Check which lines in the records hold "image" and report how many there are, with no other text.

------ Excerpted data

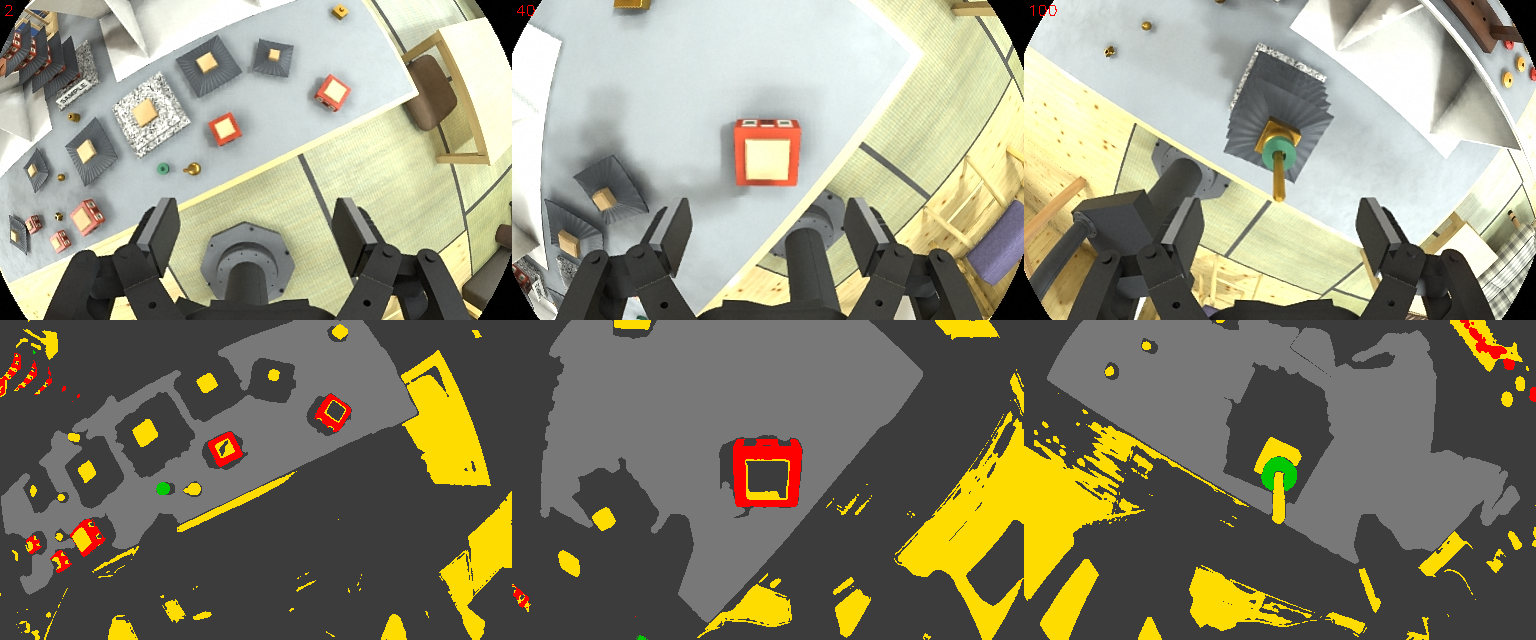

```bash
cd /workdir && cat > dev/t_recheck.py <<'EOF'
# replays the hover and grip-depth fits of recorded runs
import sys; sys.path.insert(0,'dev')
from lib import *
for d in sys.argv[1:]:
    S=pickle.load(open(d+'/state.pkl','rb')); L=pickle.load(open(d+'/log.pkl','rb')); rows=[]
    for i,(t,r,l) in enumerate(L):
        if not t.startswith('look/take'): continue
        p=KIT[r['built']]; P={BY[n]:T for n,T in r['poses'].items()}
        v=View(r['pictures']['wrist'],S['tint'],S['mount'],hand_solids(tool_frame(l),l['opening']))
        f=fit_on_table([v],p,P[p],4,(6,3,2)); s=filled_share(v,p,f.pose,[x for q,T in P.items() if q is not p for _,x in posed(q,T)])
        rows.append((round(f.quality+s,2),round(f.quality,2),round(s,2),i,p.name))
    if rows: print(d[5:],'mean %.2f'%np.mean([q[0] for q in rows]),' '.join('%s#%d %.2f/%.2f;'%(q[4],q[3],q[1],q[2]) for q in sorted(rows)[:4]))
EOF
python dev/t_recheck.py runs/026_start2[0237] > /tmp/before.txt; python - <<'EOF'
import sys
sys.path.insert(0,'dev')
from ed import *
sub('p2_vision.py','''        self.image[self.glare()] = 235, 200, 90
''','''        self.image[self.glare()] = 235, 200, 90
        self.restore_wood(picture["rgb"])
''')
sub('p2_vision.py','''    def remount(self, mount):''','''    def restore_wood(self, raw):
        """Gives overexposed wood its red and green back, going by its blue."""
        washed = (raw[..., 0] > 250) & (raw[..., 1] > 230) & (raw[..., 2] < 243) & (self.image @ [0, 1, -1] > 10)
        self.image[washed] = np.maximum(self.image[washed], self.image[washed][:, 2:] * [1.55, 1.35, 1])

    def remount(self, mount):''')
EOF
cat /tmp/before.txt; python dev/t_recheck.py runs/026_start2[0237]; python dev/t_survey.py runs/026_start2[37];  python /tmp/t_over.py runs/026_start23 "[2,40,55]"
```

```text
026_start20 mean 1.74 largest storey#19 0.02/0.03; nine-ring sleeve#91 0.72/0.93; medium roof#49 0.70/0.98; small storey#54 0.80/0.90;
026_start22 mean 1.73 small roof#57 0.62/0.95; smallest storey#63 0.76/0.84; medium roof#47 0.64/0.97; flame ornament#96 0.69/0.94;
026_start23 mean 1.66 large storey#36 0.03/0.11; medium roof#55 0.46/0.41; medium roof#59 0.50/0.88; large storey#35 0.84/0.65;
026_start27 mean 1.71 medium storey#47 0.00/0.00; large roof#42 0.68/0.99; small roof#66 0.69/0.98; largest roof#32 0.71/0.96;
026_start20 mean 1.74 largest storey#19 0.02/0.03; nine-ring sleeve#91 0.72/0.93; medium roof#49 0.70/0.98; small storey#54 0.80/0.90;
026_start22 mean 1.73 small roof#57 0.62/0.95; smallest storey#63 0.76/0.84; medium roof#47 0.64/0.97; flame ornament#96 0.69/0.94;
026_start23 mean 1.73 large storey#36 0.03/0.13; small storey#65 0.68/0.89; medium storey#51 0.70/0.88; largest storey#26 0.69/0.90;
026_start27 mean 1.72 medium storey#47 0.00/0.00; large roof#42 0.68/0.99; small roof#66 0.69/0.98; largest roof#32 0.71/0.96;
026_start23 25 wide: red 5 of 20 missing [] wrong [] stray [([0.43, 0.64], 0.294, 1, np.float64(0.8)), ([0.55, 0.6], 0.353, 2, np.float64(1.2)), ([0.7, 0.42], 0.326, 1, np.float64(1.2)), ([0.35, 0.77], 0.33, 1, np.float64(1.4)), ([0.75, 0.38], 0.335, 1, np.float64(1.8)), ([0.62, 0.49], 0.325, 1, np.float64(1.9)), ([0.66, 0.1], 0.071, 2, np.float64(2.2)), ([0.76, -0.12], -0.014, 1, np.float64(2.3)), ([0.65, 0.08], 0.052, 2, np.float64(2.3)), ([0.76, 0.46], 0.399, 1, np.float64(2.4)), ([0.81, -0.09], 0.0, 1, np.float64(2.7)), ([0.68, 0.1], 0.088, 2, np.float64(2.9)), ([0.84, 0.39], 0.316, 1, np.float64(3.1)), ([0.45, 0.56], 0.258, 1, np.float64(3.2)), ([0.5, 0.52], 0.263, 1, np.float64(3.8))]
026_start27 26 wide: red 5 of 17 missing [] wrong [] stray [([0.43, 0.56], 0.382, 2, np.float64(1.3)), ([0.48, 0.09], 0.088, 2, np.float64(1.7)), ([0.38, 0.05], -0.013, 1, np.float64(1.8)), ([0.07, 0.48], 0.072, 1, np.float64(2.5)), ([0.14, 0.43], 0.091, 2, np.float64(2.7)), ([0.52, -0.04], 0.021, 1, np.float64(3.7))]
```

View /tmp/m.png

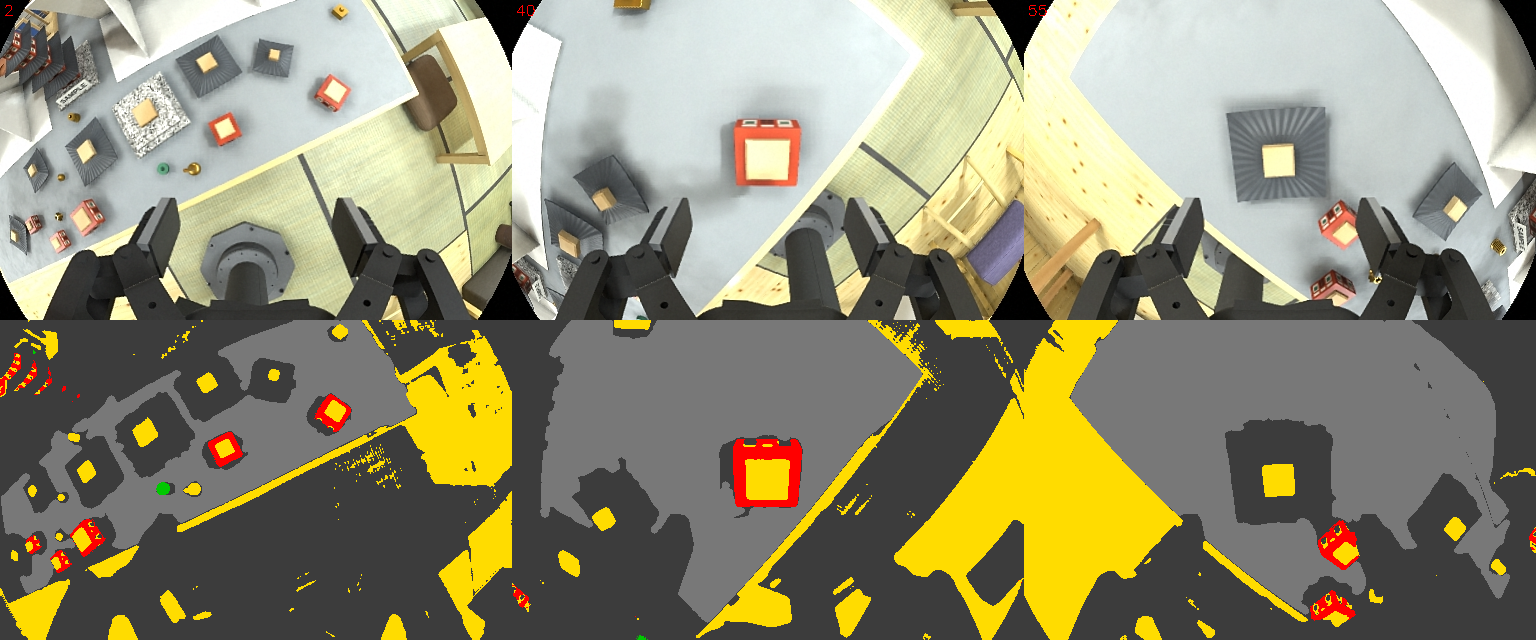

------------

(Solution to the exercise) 4